O objetivo da auditoria é revisar o Programa de Verificação de Exportação (EVP, na sigla em inglês), conjunto de procedimentos que estabelece as condições que os estabelecimentos brasileiros precisam cumprir para vender determinados produtos ao Japão.
Na prática, uma avaliação favorável poderá permitir a inclusão de novos produtos e estabelecimentos brasileiros no comércio com o país asiático.
O prazo desta segunda-feira não significa, portanto, abertura automática do mercado. Ele representa uma etapa preparatória para a auditoria e para a negociação sanitária necessária antes da autorização das exportações.
A movimentação ganha importância porque o Japão é fortemente dependente da importação de alimentos. Cerca de 60% das calorias consumidas pela população japonesa têm origem externa, ao mesmo tempo em que o país mantém padrões sanitários rigorosos para entrada de produtos agropecuários.
Na carne bovina, aproximadamente 70% do consumo japonês é abastecido por importações. Austrália e Estados Unidos estão entre os principais fornecedores, enquanto o Brasil ainda busca ampliar sua participação nesse mercado.
A abertura para a carne bovina brasileira in natura é uma negociação separada e muito mais ampla, que se arrasta há mais de duas décadas. Brasil e Japão decidiram acelerar as discussões e estabeleceram a realização de inspeções técnicas como uma das etapas necessárias para avançar na avaliação de risco.
Por isso, embora a auditoria relacionada ao prazo de segunda-feira seja destinada a produtos processados, o movimento ocorre dentro de uma aproximação sanitária e comercial mais abrangente entre os dois países.
Para a pecuária brasileira, conquistar espaço no Japão teria importância que vai além do volume vendido. O país asiático é considerado um mercado de elevado valor agregado e possui exigências sanitárias capazes de funcionar como referência para outros compradores.
A diversificação também ganhou importância neste segundo semestre. As exportações brasileiras de carne bovina chegaram a 1,97 milhão de toneladas entre janeiro e julho, crescimento de 9,9% em relação ao mesmo período do ano passado, mas o setor enfrenta mudanças nas condições de acesso a alguns de seus principais destinos.
Nesse cenário, ampliar o número de compradores reduz a dependência de poucos mercados e aumenta as alternativas comerciais dos frigoríficos. O efeito pode chegar ao pecuarista por meio de maior disputa pela matéria-prima e da valorização de animais que atendam às exigências dos destinos mais remuneradores.
A abertura de um mercado, entretanto, não termina com a autorização sanitária. Frigoríficos precisam cumprir requisitos específicos de produção, processamento, rastreabilidade e certificação para serem habilitados a exportar.

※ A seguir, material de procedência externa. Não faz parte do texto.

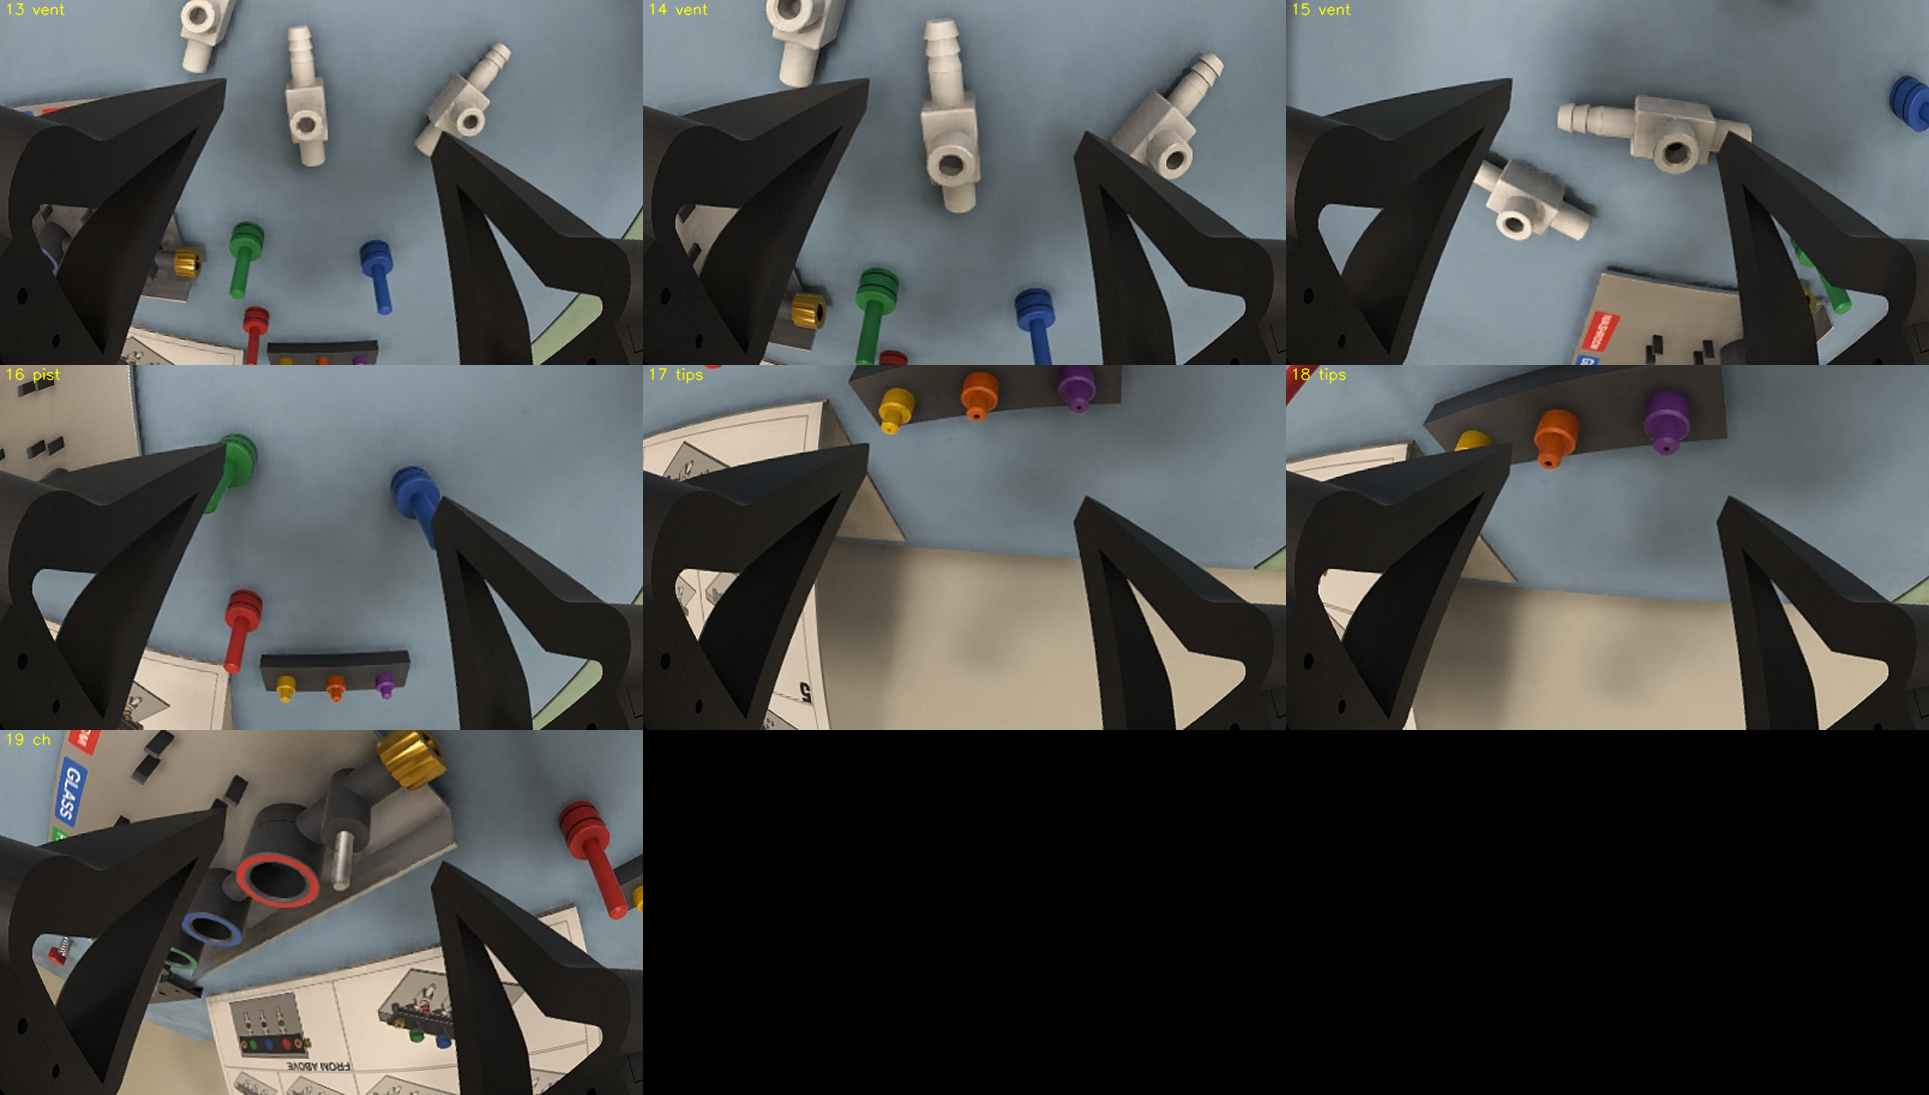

É justamente esse processo que começa agora para os produtos incluídos na chamada. Os estabelecimentos interessados devem encaminhar a documentação por meio do Serviço de Inspeção Federal (SIF) e do respectivo Serviço de Inspeção de Produtos de Origem Animal (Sipoa), para que a manifestação chegue ao Mapa dentro do prazo.
Manifestações apresentadas depois das 18h desta segunda-feira não serão consideradas.
A auditoria japonesa será o passo seguinte. Se o resultado permitir a revisão das regras atuais, o Brasil poderá acrescentar novos produtos bovinos à pauta de exportações para o Japão enquanto continua negociando o objetivo de maior peso econômico para a pecuária nacional: a abertura do mercado japonês à carne bovina brasileira in natura.